One Simple Tactic: Address Common Misconceptions

This last point is worth emphasizing. Much instructional time could be saved – not to mention confusion avoided – if instructors thought about the ways in which their students are likely to misunderstand or misconstrue the concepts with which they are presented. Laurillard cites research on teaching subtraction in elementary school that uncovered 89 ways the students were doing subtraction incorrectly. "But," she writes, "by going to a different level of description, at the level of understanding, [two other researchers] found just two ways of misconceptualising subtraction" (Rethinking University Teaching, p. 37). Although the example comes from the K-12 realm, the lesson derived from it is applicable in higher education as well. "If a student borrows across zero incorrectly," Laurillard continues, "we want to teach him not 'how to borrow across zero,' but what 'borrowing' means." (Rethinking University Teaching, p. 37). The 89 ways of doing subtraction incorrectly are examples of what Laurillard calls "buggy algorithms" (i.e., flawed procedures); the importance of buggy algorithms is that they reveal fundamental problems with the way in which students are thinking about the underlying concepts.
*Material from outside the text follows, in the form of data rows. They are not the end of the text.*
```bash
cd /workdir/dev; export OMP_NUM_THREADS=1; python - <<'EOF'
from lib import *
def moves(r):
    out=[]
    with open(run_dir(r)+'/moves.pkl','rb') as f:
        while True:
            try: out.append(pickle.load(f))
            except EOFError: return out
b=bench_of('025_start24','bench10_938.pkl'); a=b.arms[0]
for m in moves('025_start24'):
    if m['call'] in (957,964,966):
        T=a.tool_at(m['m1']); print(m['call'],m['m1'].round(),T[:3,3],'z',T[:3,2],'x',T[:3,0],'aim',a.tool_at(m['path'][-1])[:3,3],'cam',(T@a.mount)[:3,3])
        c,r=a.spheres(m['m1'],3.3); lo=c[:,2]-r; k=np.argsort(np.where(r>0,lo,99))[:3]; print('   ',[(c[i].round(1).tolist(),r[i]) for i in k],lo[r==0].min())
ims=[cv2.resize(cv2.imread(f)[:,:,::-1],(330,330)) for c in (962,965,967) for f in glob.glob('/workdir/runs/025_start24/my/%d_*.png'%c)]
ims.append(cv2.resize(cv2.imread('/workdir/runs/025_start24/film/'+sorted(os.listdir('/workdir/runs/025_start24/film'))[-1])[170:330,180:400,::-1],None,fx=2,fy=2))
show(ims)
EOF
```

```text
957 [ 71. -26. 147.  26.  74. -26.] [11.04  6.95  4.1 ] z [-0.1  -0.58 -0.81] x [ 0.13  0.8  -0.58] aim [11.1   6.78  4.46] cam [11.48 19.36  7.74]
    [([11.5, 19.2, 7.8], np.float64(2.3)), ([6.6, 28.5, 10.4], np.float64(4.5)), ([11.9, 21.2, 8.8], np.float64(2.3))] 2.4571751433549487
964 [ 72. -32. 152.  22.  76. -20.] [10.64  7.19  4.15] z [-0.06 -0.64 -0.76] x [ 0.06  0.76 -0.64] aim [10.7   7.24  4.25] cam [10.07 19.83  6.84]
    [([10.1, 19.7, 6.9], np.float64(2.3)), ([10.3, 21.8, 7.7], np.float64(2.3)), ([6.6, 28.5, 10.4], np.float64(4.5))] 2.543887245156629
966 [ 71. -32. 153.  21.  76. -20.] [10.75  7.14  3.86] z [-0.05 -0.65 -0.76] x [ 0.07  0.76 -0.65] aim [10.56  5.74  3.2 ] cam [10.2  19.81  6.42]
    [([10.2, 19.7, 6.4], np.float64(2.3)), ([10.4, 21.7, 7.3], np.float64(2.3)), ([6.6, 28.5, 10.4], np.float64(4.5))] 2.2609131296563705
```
The interesting finding from both Laurillard's freshman physics experiment and the subtraction study is that if the instructor looks further than the superficial mistakes, he/she is likely to find a relatively small number of conceptual misunderstandings at the base of those errors. And because these conceptual problems are relatively small in number, addressing them in class is not only entirely possible, but an efficient use of time. As Laurillard writes, "If you remediate one of the 89 wrong procedures, you have another 88 to contend with; but if you remediate one of the misconceptions, you avoid all the inherited bugs and faculty procedures as well." (Rethinking University Teaching, p. 38).

To come full circle, a commitment to addressing and fixing misconceptions is a recognition of the power of conceptual thinking in learning. The ideas associated with human constructivism gives us a way to think about what Laurillard calls the "conceptual apparatus," and it gives us tools to both help students think conceptually and for us to gain insight into our students' understanding of the material we ask them to learn. It is both a theory of human learning and a set of strategies to use in the classroom that are likely to help us teach more easily and more productively.